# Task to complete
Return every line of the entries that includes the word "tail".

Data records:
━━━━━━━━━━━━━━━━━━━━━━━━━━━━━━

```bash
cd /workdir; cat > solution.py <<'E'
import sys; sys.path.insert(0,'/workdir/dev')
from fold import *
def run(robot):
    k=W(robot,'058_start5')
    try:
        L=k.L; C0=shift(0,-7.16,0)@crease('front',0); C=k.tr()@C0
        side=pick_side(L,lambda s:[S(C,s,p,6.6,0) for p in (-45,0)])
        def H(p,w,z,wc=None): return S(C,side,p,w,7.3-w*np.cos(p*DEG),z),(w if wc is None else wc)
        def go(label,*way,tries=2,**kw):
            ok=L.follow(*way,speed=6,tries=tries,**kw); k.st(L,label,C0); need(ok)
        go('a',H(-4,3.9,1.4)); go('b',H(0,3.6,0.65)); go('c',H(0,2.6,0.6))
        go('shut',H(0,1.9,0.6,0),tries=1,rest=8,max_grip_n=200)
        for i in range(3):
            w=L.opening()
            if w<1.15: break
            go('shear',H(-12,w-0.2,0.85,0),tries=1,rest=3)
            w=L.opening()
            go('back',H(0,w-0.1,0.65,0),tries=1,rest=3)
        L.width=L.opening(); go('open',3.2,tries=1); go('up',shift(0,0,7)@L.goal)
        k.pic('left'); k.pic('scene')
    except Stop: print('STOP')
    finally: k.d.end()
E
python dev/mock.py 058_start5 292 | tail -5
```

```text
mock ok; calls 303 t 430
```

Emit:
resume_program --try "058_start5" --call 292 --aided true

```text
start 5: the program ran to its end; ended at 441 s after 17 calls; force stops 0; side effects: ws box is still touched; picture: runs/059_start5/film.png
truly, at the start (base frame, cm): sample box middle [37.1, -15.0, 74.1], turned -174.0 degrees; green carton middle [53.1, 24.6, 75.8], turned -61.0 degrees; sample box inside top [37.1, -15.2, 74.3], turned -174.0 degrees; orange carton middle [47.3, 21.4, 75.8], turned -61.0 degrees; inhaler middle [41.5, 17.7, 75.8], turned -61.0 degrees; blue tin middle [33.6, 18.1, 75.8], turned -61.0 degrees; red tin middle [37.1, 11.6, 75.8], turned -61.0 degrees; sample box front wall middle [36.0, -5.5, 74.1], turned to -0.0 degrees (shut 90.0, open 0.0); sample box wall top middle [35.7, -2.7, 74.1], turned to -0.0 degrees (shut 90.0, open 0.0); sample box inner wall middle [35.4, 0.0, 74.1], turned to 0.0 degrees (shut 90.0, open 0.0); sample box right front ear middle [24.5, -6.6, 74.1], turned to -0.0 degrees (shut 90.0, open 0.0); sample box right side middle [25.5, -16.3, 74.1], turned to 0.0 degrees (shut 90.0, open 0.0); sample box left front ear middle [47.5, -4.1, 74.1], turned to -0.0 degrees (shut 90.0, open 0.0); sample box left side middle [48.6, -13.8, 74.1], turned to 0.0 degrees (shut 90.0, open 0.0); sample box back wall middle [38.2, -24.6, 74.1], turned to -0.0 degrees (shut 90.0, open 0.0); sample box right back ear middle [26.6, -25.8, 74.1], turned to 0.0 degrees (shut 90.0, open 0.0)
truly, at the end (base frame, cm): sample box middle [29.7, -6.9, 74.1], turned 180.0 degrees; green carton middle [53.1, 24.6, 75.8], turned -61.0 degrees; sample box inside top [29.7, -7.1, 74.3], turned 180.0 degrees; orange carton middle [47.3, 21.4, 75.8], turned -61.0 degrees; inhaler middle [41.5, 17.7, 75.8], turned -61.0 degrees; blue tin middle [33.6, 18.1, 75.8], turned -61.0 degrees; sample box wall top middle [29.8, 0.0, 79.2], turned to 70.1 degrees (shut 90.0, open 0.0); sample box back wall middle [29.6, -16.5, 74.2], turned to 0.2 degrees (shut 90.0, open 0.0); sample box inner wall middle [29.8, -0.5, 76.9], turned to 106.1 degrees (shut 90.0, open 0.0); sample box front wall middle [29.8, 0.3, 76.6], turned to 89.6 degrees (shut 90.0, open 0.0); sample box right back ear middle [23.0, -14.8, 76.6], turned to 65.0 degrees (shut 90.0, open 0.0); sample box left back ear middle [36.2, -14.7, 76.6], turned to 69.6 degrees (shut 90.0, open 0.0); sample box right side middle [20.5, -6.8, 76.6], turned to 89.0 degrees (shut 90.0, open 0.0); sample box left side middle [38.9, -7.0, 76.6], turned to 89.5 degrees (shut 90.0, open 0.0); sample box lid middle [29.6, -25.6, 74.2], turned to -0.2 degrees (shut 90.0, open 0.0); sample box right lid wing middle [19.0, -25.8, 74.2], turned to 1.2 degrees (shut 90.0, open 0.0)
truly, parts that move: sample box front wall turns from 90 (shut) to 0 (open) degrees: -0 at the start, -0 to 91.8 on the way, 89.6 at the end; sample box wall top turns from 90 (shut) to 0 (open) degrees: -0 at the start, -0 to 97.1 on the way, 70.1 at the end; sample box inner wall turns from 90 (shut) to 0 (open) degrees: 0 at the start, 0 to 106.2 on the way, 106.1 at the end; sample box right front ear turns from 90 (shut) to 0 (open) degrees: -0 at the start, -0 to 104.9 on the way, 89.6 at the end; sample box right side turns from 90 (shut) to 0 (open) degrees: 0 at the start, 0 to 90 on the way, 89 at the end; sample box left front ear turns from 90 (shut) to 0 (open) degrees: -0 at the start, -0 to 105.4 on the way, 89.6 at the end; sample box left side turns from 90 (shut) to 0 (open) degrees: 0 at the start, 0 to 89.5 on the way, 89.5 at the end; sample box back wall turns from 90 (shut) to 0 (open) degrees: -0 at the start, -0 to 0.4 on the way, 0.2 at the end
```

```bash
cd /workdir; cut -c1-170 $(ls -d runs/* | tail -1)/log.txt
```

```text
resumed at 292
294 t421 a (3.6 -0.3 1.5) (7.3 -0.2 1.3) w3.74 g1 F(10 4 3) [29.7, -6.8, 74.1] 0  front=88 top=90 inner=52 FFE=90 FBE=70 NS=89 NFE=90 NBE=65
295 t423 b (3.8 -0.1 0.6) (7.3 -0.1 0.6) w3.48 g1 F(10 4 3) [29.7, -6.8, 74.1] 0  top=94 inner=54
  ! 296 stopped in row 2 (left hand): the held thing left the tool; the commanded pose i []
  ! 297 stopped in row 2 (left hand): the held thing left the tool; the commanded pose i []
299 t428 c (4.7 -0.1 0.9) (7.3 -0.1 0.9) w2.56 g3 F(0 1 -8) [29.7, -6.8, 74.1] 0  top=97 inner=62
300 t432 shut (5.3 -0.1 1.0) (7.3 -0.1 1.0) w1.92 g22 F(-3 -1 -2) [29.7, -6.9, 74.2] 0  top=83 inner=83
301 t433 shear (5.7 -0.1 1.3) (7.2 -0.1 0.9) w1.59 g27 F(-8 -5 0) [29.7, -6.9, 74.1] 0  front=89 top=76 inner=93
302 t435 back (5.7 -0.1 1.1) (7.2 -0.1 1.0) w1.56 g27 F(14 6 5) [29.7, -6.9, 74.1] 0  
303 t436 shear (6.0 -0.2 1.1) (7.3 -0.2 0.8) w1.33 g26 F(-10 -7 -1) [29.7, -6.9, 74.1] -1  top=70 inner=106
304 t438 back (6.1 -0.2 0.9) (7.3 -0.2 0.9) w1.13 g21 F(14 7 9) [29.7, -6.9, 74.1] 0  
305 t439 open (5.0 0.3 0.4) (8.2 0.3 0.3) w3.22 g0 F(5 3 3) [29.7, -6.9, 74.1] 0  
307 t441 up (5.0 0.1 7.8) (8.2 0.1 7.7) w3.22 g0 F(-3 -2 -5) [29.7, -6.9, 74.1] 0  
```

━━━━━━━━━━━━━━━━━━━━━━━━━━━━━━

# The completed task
python dev/mock.py 058_start5 292 | tail -5
cd /workdir; cut -c1-170 $(ls -d runs/* | tail -1)/log.txt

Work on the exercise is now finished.